Alltags- und Freitzeitradverkehre

Das Radkonzept Tirol 2015 - 2020

Wunschlinien und Routenübersicht

Seit den 1970er-Jahren wurden in Tirol 35 Mio. Euro in das Radwegenetz investiert und die TirolerInnen sind spitze, wenn es ums Radfahren geht. Mit dem Tiroler Radkonzept und den zugehörigen Förderungen will das Land Tirol nun die Radinfrastruktur in den kommenden Jahren weiter kontinuierlich verbessern und ausbauen. Ziel ist, dass immer mehr Tirolerinnen und Tiroler auf das Rad aufsteigen, statt in das Auto einsteigen.
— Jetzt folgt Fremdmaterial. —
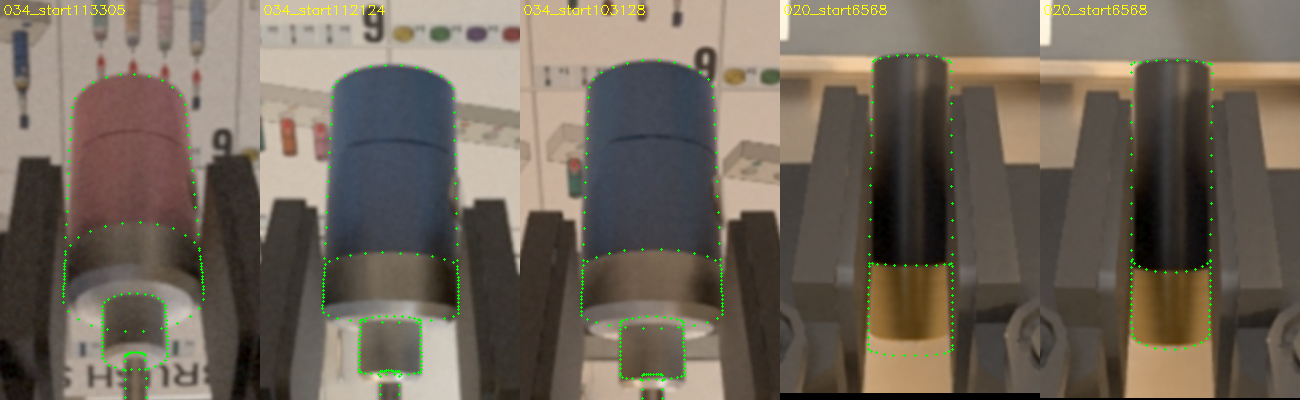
Das Tiroler Radkonzept ist aber auch ein Beitrag zum Klimaschutz und zur Erreichung der Energieziele des Landes „Tirol 2050 energieautonom“. Innerhalb einer Generation soll das Verkehrssystem auf umweltfreundliche und emissionsfreie Mobilität umgestellt werden. Dem Rad kommt dabei eine wichtige Rolle zu. Jede zweite Autofahrt in Tirol ist kürzer als fünf Kilometer und daher ist das Potenzial für das Rad als alternatives Verkehrsmittel sehr groß. Mit bis zu 60 Prozent der Kosten für die Planung, Errichtung und Instandhaltung von regionalen und überregionalen Radwegen sowie touristischen Radwegverbindungen unterstützt das Land Tirol Gemeinden, Gemeindeverbände und Tourismusverbände.

Neben baulichen Infrastrukturmaßnahmen sind auch Verbesserungen bei der Anbindung des Radverkehrs an den öffentlichen Verkehr und die verstärkte Mitnahmemöglichkeit von Fahrrädern in den Öffis geplant. Ausgebaut werden soll auch das Tiroler Leihradnetz. 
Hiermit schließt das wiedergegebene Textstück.